Кравчий, правая рука которого была обернута полотном из Брюгге, белым, как снег, резал хлеб и давал его пробовать особому прислужнику; то же самое он делал и с соусами, обмакивая в них ломтики хлеба; кроме того, он сам пробовал по кусочку от каждого кушанья.
Вот подали наконец седьмую перемену — «золотое блюдо»; называлось оно так потому, что у птиц, составлявших его, были позолоченные лапки и клювы. Тогда-то и разыгралось специально предназначенное для этого званого обеда действо.

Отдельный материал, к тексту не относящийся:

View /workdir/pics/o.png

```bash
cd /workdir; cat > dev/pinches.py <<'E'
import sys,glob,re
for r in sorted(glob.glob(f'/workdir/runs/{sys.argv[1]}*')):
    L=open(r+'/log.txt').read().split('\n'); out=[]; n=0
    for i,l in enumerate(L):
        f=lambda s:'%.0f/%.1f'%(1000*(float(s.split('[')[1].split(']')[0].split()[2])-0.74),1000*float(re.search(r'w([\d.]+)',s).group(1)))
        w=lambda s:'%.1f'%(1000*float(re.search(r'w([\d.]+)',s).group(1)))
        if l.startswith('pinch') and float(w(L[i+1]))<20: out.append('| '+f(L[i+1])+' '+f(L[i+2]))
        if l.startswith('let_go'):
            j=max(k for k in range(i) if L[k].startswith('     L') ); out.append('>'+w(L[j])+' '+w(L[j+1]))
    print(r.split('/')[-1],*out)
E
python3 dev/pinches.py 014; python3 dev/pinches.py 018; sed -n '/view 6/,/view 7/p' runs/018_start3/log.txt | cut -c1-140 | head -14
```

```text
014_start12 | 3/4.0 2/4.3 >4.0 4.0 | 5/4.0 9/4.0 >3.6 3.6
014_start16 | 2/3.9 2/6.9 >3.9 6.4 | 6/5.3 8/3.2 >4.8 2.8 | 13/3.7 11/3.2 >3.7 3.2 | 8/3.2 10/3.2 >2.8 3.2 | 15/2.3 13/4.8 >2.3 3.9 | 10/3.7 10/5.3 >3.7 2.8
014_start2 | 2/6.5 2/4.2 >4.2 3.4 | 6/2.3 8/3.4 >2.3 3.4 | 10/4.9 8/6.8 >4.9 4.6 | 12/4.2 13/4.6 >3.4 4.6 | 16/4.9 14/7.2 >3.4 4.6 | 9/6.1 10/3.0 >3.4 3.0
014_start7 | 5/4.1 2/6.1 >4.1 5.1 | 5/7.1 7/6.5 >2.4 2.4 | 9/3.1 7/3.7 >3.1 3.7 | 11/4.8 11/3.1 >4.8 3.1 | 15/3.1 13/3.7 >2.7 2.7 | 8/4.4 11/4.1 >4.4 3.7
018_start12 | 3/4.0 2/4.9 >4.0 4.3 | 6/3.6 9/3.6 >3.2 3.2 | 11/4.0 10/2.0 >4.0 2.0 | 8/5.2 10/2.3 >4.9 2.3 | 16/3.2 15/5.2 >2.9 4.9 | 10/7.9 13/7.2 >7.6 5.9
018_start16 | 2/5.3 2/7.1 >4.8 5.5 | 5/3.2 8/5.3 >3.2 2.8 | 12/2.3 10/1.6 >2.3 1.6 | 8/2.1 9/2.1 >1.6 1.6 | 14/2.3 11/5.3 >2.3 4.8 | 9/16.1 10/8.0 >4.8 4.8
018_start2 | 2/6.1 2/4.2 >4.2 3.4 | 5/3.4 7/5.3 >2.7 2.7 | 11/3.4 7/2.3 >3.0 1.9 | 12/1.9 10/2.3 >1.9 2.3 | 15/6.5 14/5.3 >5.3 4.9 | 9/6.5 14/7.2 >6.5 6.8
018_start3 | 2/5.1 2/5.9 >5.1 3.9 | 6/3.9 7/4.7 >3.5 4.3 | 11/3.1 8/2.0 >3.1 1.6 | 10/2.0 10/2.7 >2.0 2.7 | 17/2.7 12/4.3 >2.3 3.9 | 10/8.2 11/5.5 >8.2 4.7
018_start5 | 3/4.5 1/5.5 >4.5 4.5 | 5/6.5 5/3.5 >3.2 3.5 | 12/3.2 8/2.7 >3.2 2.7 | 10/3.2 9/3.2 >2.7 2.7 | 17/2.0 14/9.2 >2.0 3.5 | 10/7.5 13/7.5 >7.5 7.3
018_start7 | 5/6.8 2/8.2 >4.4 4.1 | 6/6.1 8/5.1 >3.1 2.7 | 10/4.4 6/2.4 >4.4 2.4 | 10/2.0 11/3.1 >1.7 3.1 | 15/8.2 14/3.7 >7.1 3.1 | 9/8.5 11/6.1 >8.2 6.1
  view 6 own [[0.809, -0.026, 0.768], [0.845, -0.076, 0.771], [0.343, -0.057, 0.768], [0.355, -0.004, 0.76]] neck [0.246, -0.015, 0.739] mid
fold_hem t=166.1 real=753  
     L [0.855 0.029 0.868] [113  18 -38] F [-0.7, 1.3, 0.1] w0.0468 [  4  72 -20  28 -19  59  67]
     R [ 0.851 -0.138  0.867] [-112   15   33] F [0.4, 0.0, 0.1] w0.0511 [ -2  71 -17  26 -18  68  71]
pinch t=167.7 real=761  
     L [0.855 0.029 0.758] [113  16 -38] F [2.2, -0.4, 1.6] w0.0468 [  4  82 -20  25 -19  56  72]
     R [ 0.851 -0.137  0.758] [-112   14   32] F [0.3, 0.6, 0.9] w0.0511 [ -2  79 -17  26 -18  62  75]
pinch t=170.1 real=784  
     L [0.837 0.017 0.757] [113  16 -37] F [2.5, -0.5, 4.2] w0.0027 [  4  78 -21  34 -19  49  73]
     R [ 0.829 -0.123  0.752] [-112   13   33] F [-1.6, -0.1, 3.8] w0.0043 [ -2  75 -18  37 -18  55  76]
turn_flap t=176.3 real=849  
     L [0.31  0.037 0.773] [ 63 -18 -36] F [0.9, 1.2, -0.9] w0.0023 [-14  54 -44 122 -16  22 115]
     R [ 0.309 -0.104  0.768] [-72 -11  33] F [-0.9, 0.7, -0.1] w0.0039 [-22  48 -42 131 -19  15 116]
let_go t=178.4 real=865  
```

В дверях залы показался великан-сарацин в мавританском тюрбане на голове. Он вел слона, покрытого алым бархатом. На слоне стояла палатка, в которой находилась дама, одетая в глубокий траур. Взглянув на общество, она обратилась к сарацину с такими словами:
Останови ты здесь слона, Пред этим обществом отборным Я кое-что сказать должна; И с интересом непритворным Меня послушают они… Слона скорей останови!Сарацин остановил слона перед самым хозяином. Тогда дама подняла свою вуаль и сказала:
О плачьте, плачьте все, кого я вижу в зале! Святая Церковь — я: меня вы не узнали? О, вспомните теперь о всех моих бедах, О всех разрушенных святых монастырях, О всех погибнувших поборниках Креста! Сокрыли волны их; сомкнула им уста Навеки смерть в бою… Они иль тлеют в поле, Иль жизнь еше влачат у сарацин в неволе. Чем больше сожаленья я встречаю, Тем меньше помощи, мне нужной, получаю. И вот брожу теперь От замка к замку, в дверь Стучусь и жду, кто первый отзовется, В ком жаркое желание проснется Помочь скорее мне, меня не забывать… Тому да ниспошлет Всевышний благодать! О, плачьте, плачьте все, кого я вижу в зале! Святая Церковь — я: меня вы не узнали?